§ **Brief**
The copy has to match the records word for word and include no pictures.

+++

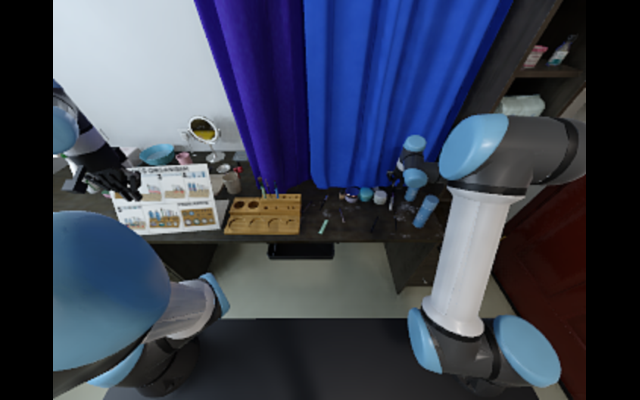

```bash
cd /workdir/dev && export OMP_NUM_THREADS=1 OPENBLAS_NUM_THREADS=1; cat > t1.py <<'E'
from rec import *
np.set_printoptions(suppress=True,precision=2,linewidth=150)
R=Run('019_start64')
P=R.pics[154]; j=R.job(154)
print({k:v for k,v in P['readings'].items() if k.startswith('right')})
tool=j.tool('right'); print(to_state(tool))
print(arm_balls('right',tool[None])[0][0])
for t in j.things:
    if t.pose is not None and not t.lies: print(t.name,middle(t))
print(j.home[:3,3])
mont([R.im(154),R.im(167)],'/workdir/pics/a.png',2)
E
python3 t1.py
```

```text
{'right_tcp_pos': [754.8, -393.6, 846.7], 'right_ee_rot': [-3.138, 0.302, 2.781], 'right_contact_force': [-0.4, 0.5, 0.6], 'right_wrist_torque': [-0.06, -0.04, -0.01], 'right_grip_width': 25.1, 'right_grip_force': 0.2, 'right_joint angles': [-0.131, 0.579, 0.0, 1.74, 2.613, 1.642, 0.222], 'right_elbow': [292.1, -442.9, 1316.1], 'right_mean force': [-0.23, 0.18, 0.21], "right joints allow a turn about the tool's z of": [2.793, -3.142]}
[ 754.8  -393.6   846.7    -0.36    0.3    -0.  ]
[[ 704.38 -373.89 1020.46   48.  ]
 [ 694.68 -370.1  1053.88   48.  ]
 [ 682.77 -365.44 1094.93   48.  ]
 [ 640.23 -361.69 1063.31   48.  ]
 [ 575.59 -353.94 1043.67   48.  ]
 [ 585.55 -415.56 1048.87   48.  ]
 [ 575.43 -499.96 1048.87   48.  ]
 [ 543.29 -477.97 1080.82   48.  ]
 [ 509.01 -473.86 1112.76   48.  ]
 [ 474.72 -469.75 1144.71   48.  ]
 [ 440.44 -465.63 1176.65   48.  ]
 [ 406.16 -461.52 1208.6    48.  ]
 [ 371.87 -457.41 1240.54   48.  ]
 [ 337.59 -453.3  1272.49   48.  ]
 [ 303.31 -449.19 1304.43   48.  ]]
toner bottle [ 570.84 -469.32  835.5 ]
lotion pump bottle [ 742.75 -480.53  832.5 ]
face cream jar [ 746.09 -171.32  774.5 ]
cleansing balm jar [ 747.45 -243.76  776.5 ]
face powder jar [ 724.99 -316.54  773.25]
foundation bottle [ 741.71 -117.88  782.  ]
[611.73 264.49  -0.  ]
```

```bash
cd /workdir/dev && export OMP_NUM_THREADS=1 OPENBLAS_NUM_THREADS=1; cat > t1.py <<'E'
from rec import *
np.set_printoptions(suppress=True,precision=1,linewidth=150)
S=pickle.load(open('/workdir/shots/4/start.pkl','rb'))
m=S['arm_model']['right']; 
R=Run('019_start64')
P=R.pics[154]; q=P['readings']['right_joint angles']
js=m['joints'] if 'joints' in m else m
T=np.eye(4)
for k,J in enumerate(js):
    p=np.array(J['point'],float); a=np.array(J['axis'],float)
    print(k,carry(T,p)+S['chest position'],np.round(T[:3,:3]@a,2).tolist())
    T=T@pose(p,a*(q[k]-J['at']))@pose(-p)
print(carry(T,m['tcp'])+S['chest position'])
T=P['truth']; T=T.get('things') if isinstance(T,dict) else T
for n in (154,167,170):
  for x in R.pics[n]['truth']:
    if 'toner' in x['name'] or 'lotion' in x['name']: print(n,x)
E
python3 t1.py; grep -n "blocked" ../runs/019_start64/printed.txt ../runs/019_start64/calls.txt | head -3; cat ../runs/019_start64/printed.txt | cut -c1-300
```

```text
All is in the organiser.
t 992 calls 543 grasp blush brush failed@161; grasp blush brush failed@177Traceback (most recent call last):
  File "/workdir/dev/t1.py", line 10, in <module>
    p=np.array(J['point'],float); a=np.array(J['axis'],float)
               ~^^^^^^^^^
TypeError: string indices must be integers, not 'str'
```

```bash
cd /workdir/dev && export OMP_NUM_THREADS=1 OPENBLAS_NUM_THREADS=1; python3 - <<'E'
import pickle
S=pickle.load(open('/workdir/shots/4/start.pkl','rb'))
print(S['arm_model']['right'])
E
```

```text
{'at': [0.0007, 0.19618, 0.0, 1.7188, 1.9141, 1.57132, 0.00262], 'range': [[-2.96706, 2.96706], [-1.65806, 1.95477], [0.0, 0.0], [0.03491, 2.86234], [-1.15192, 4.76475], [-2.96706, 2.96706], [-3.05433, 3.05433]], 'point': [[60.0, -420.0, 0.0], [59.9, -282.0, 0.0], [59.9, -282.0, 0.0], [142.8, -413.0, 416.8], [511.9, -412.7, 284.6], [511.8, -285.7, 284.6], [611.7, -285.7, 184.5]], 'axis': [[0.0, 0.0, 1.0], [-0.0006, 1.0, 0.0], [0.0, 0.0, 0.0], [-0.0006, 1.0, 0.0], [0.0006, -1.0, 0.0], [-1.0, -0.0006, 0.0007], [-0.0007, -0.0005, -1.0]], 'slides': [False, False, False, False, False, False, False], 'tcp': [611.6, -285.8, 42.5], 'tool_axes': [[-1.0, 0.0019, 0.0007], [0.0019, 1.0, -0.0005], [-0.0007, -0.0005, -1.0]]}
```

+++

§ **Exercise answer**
```bash
cd /workdir/dev && export OMP_NUM_THREADS=1 OPENBLAS_NUM_THREADS=1; cat > t1.py <<'E'
from rec import *
np.set_printoptions(suppress=True,precision=2,linewidth=150)
R=Run('019_start64')
P=R.pics[154]; j=R.job(154)
print({k:v for k,v in P['readings'].items() if k.startswith('right')})
tool=j.tool('right'); print(to_state(tool))
print(arm_balls('right',tool[None])[0][0])
for t in j.things:
    if t.pose is not None and not t.lies: print(t.name,middle(t))
print(j.home[:3,3])
mont([R.im(154),R.im(167)],'/workdir/pics/a.png',2)
E
python3 t1.py
```

```text
{'right_tcp_pos': [754.8, -393.6, 846.7], 'right_ee_rot': [-3.138, 0.302, 2.781], 'right_contact_force': [-0.4, 0.5, 0.6], 'right_wrist_torque': [-0.06, -0.04, -0.01], 'right_grip_width': 25.1, 'right_grip_force': 0.2, 'right_joint angles': [-0.131, 0.579, 0.0, 1.74, 2.613, 1.642, 0.222], 'right_elbow': [292.1, -442.9, 1316.1], 'right_mean force': [-0.23, 0.18, 0.21], "right joints allow a turn about the tool's z of": [2.793, -3.142]}
[ 754.8  -393.6   846.7    -0.36    0.3    -0.  ]
[[ 704.38 -373.89 1020.46   48.  ]
 [ 694.68 -370.1  1053.88   48.  ]
 [ 682.77 -365.44 1094.93   48.  ]
 [ 640.23 -361.69 1063.31   48.  ]
 [ 575.59 -353.94 1043.67   48.  ]
 [ 585.55 -415.56 1048.87   48.  ]
 [ 575.43 -499.96 1048.87   48.  ]
 [ 543.29 -477.97 1080.82   48.  ]
 [ 509.01 -473.86 1112.76   48.  ]
 [ 474.72 -469.75 1144.71   48.  ]
 [ 440.44 -465.63 1176.65   48.  ]
 [ 406.16 -461.52 1208.6    48.  ]
 [ 371.87 -457.41 1240.54   48.  ]
 [ 337.59 -453.3  1272.49   48.  ]
 [ 303.31 -449.19 1304.43   48.  ]]
toner bottle [ 570.84 -469.32  835.5 ]
lotion pump bottle [ 742.75 -480.53  832.5 ]
face cream jar [ 746.09 -171.32  774.5 ]
cleansing balm jar [ 747.45 -243.76  776.5 ]
face powder jar [ 724.99 -316.54  773.25]
foundation bottle [ 741.71 -117.88  782.  ]
[611.73 264.49  -0.  ]
```

```bash
cd /workdir/dev && export OMP_NUM_THREADS=1 OPENBLAS_NUM_THREADS=1; cat > t1.py <<'E'
from rec import *
np.set_printoptions(suppress=True,precision=1,linewidth=150)
S=pickle.load(open('/workdir/shots/4/start.pkl','rb'))
m=S['arm_model']['right']; 
R=Run('019_start64')
P=R.pics[154]; q=P['readings']['right_joint angles']
js=m['joints'] if 'joints' in m else m
T=np.eye(4)
for k,J in enumerate(js):
    p=np.array(J['point'],float); a=np.array(J['axis'],float)
    print(k,carry(T,p)+S['chest position'],np.round(T[:3,:3]@a,2).tolist())
    T=T@pose(p,a*(q[k]-J['at']))@pose(-p)
print(carry(T,m['tcp'])+S['chest position'])
T=P['truth']; T=T.get('things') if isinstance(T,dict) else T
for n in (154,167,170):
  for x in R.pics[n]['truth']:
    if 'toner' in x['name'] or 'lotion' in x['name']: print(n,x)
E
python3 t1.py; grep -n "blocked" ../runs/019_start64/printed.txt ../runs/019_start64/calls.txt | head -3; cat ../runs/019_start64/printed.txt | cut -c1-300
```

```text
All is in the organiser.
t 992 calls 543 grasp blush brush failed@161; grasp blush brush failed@177Traceback (most recent call last):
  File "/workdir/dev/t1.py", line 10, in <module>
    p=np.array(J['point'],float); a=np.array(J['axis'],float)
               ~^^^^^^^^^
TypeError: string indices must be integers, not 'str'
```

```bash
cd /workdir/dev && export OMP_NUM_THREADS=1 OPENBLAS_NUM_THREADS=1; python3 - <<'E'
import pickle
S=pickle.load(open('/workdir/shots/4/start.pkl','rb'))
print(S['arm_model']['right'])
E
```

```text
{'at': [0.0007, 0.19618, 0.0, 1.7188, 1.9141, 1.57132, 0.00262], 'range': [[-2.96706, 2.96706], [-1.65806, 1.95477], [0.0, 0.0], [0.03491, 2.86234], [-1.15192, 4.76475], [-2.96706, 2.96706], [-3.05433, 3.05433]], 'point': [[60.0, -420.0, 0.0], [59.9, -282.0, 0.0], [59.9, -282.0, 0.0], [142.8, -413.0, 416.8], [511.9, -412.7, 284.6], [511.8, -285.7, 284.6], [611.7, -285.7, 184.5]], 'axis': [[0.0, 0.0, 1.0], [-0.0006, 1.0, 0.0], [0.0, 0.0, 0.0], [-0.0006, 1.0, 0.0], [0.0006, -1.0, 0.0], [-1.0, -0.0006, 0.0007], [-0.0007, -0.0005, -1.0]], 'slides': [False, False, False, False, False, False, False], 'tcp': [611.6, -285.8, 42.5], 'tool_axes': [[-1.0, 0.0019, 0.0007], [0.0019, 1.0, -0.0005], [-0.0007, -0.0005, -1.0]]}
```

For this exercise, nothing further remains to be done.